Concernant l’indemnité compensatrice de congés payés, le conseil a retenu un solde de congés de 23 jours pour 2021 et alloué à ce titre la somme de 1.643,69 euros brut en rejetant la demande au titre de l’année 2022 au motif qu’il n’était pas justifié d’un solde définitif.
L’intimé conteste cette motivation en se prévalant de l’article L. 3141-28 du code du travail et en rappelant que l’indemnité compensatrice de congés payés nait de la rupture du contrat de travail soit une indemnité au titre de l’année 2022 pour les congés acquis et non pris à la date de la prise d’acte à hauteur de 714,88 euros brut.
Il résulte du bulletin de paie du mois d’avril 2022 (pièce n° 5 / intimé), 23 jours de congés acquis non pris au titre de l’année N-1 indemnisés par le premier juge mais également au titre de l’année N 9,93 jours acquis et non pris qui devait également être indemnisés de sorte qu’il convient de faire droit à la demande formulée à titre incident qui porte la somme totale de l’indemnité compensatrice de congés payés à la somme totale réclamée de 2.358,57 euros brut.
Les sommes ainsi allouées seront portées au passif de M. [W].
Sur la garantie de l’AGS
Il y a lieu de déclarer l’arrêt opposable à l’ AGS et de dire que l’ AGS CGEA de [Localité 10] doit sa garantie selon les modalités de l’article L.3253-8 du code du travail et les plafonds prévus aux articles L.3253-17 et 3252-5 du même code.
Sur les dépens et l’application de l’article 700 du code de procédure civile
Les dépens de première instance et d’appel seront inscrits au passif de la liquidation judiciaire.

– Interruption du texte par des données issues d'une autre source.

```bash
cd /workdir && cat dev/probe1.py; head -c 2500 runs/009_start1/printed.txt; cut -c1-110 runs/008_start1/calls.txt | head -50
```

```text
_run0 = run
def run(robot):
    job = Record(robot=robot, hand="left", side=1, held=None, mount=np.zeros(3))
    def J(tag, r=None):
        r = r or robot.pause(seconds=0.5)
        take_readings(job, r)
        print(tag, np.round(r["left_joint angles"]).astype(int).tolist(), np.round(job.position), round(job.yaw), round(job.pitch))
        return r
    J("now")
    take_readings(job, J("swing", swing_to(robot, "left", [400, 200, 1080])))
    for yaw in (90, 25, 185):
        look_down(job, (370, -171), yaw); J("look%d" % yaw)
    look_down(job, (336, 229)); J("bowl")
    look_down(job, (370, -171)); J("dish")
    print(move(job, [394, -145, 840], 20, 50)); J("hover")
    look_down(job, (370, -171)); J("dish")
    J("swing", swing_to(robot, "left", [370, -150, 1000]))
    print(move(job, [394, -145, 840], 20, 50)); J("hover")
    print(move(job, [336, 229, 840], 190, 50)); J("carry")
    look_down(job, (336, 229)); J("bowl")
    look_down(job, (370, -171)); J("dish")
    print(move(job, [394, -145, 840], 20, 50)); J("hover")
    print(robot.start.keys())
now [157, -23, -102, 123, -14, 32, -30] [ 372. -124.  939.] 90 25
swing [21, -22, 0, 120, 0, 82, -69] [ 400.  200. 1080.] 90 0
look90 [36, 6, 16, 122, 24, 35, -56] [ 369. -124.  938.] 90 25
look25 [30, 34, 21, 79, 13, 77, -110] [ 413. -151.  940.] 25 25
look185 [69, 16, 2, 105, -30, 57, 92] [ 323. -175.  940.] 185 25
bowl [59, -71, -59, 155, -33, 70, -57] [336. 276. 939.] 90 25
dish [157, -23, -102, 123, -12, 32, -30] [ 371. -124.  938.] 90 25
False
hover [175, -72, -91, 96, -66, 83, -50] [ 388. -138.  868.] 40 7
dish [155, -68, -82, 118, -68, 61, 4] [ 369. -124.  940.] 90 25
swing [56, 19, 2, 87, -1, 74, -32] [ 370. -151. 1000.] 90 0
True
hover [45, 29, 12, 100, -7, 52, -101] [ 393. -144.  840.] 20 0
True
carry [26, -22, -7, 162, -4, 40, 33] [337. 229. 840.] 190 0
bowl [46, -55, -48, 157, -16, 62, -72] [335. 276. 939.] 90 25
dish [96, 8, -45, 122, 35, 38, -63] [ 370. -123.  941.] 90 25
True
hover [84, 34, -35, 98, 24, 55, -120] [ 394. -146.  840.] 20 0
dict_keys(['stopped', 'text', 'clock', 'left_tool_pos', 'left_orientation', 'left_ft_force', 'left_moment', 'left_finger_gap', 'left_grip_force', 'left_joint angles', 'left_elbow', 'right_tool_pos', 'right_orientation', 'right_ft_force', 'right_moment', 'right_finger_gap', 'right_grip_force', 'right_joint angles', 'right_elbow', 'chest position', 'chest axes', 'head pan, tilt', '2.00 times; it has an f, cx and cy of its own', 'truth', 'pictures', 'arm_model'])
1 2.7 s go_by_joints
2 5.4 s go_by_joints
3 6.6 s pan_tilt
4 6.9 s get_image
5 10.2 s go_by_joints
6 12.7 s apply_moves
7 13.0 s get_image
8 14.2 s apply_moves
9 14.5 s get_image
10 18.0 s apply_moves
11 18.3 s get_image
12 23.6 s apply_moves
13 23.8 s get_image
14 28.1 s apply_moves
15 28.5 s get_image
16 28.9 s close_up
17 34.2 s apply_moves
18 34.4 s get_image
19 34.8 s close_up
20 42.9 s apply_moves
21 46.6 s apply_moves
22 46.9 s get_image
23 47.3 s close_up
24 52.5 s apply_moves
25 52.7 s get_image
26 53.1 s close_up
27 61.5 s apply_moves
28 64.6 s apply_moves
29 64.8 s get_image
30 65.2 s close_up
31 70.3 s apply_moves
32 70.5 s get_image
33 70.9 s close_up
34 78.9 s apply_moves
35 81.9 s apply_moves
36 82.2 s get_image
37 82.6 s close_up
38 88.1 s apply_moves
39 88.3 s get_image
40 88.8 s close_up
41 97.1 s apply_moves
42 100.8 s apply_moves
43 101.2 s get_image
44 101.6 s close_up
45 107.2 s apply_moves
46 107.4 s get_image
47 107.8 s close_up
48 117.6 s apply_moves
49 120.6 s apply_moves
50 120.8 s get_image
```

Il n’y a pas lieu en équité et au regard de la situation de l’employeur de faire application de l’article 700 du code de procédure civile de sorte que le jugement contesté sera infirmé et M. [P] débouté de sa demande à ce titre.
PAR CES MOTIFS
La cour, statuant publiquement, par arrêt réputé contradictoire mis à disposition au greffe,
Confirme le jugement rendu le 28 avril 2023 par le conseil de prud’hommes de Saint-Pierre de la Réunion à l’exception du montant alloué au titre des salaires des mois de janvier et avril 2022, de l’indemnité compensatrice de congés payés et de la somme accordée sur le fondement de l’article 700 du code de procédure civile et sauf à dire que l’ensemble des sommes accordées seront inscrites au passif de M. [H] [W] exerçant sous l’enseigne Signature Distri Océan Océan Indien,
Statuant comme suit sur les chefs infirmés,
Fixe les sommes suivantes au passif de M. [H] [W] exerçant sous l’enseigne Signature Distri Océan Indien :
— 1.832,12 euros brut au titre du salaire du mois de janvier 2022,
— 1.747,56 euros brut au titre du salaire du mois d’avril 2022,
— 5.361,59 euros brut au titre de l’indemnité de licenciement sans cause réelle et sérieuse,
— 1.079,75 euros au titre de l’indemnité de licenciement;
— 3.574,38 euros brut au titre de l’indemnité compensatrice de préavis,
— 357,43 euros brut au titre des congés payés afférents,
— 2.358,57 euros brut au titre de l’indemnité compensatrice de congés payés,
Déclare l’arrêt opposable à l’ AGS et dit que l’ AGS CGEA de [Localité 10] devra sa garantie selon les modalités de l’article L.3253-8 du code du travail et les plafonds prévus aux articles L.3253-17 et 3252-5 du même code,
Dit que les dépens de première instance et d’appel seront inscrits au passif de M. [H] [W] exerçant sous l’enseigne Signature Distri Océan Indien,
Déboute M. [R] [P] de sa demande au titre de l’article 700 du code de procédure civile,
Le présent arrêt a été signé par Madame Corinne JACQUEMIN, Présidente de chambre, et par Mme Nadia HANAFI, greffier, à laquelle la minute de la décision a été remise par le magistrat signataire.